Every year that digital banking technology and mobile phone coverage advances, we can reach people living in extreme poverty faster and more directly than ever before. We’ve seen this work in the government of Togo’s Novissi program, which used satellite mapping and cell phone metadata to identify the rural poor and provide cash transfers during the COVID-19 pandemic. It is now being scaled up to include all households in extreme poverty. Large-scale cash social protection programs should play a major role in getting the world back on track to achieve SDG 1 and many other SDGs.

Direct cash should also be central to our climate response. Evidence shows sending funds to people affected by a climate disaster improves their resilience. Combining weather forecasting and phone records (with the right data protection) lets us target before disaster strikes. Digital payment can support communities protecting vital ecosystems as part of what is known as “nature-based solutions.” Taken together, these would be a game changer for our global climate response, addressing the criticism that too little climate finance is currently reaching people on the front lines and providing a vehicle for distributing loss and damage funding. Money in the hands of people in poverty is a radically decolonial and localized form of climate and development assistance.
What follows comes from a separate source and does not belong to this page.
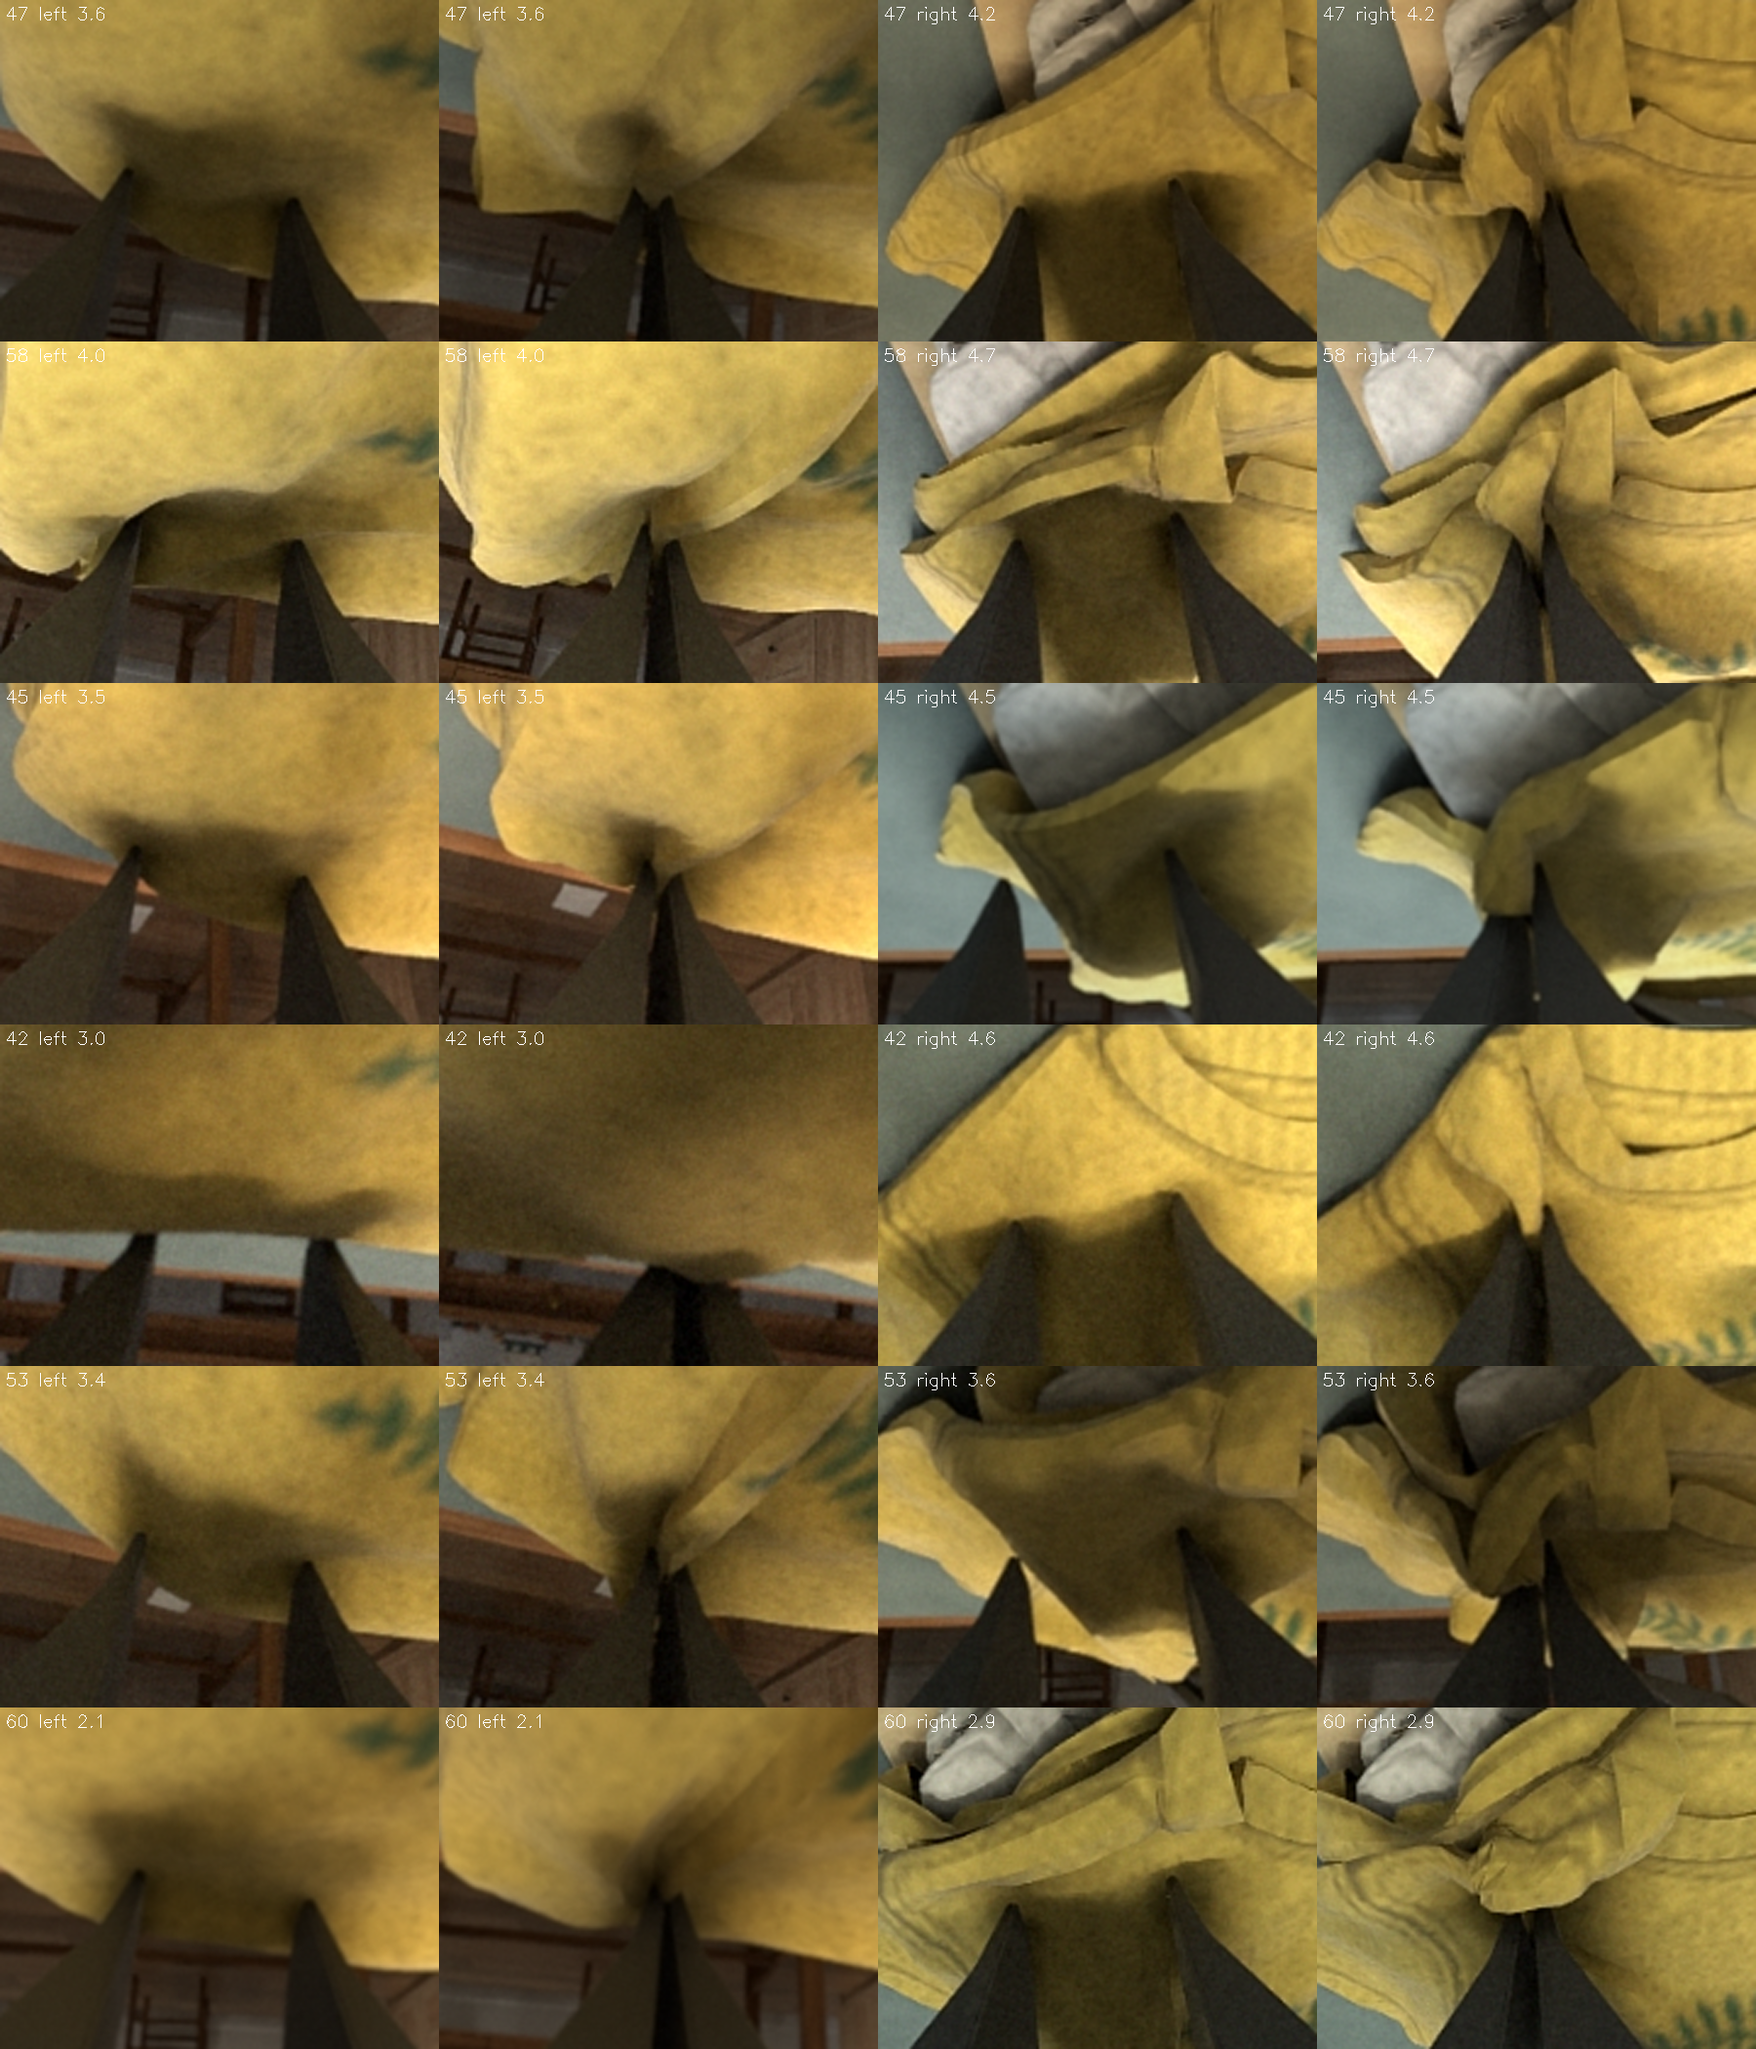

It’s a mistake to use cash simply as a yardstick to measure the impact of traditional aid programs. Yes, cash is not a silver bullet. Yes, we must keep striving to make cash programming more inclusive, responsive, and efficient. Yes, we should explore what interventions or nudges combined with cash have even better impacts, asking: “What plus cash could beat cash?”

But there really is no time to waste. The world is facing a hunger crisis and on track to still have over half a billion people in extreme poverty by 2030. We have the methods and means to do more good. Now is the time to accelerate using what we know works: money in the hands of people who not only need it — but who will spend it better than we will.


Yolande Wright is the vice president of partnerships at GiveDirectly. She was previously global director of child poverty, climate and urban at Save the Children, and worked for over 20 years for the now defunct U.K. Department for International Development, including as head of the livelihoods profession. She is a passionate advocate for cash, social protection, and climate justice.